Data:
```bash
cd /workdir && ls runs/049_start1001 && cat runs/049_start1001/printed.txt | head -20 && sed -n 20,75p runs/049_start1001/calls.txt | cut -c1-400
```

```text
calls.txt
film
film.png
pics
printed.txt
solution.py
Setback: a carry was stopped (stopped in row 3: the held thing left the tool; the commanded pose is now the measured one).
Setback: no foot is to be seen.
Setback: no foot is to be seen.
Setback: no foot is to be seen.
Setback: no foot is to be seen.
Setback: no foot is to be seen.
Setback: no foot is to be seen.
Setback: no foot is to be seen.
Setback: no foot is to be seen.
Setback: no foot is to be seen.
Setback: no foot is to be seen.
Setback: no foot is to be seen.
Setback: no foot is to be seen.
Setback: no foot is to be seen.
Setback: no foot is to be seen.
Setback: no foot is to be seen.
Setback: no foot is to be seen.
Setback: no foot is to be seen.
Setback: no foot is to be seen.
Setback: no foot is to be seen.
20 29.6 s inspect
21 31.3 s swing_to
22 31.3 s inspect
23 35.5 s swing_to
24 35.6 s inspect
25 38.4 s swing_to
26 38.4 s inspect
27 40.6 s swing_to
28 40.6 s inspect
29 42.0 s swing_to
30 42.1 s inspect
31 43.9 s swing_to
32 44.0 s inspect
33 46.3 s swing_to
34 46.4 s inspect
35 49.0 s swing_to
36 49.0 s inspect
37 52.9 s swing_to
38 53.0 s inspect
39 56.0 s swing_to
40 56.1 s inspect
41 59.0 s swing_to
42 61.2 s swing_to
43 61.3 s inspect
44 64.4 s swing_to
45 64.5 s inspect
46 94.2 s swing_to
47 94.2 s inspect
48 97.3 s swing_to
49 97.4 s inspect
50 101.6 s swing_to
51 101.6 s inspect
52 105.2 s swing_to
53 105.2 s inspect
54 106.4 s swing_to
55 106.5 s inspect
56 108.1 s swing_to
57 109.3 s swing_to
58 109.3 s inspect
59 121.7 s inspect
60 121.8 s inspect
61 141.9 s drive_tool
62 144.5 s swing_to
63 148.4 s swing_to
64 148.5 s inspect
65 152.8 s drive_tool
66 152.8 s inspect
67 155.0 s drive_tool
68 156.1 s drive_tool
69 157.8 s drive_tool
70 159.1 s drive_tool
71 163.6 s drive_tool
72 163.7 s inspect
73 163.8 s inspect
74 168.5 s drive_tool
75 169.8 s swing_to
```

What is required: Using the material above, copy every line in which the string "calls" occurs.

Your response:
cd /workdir && ls runs/049_start1001 && cat runs/049_start1001/printed.txt | head -20 && sed -n 20,75p runs/049_start1001/calls.txt | cut -c1-400
calls.txt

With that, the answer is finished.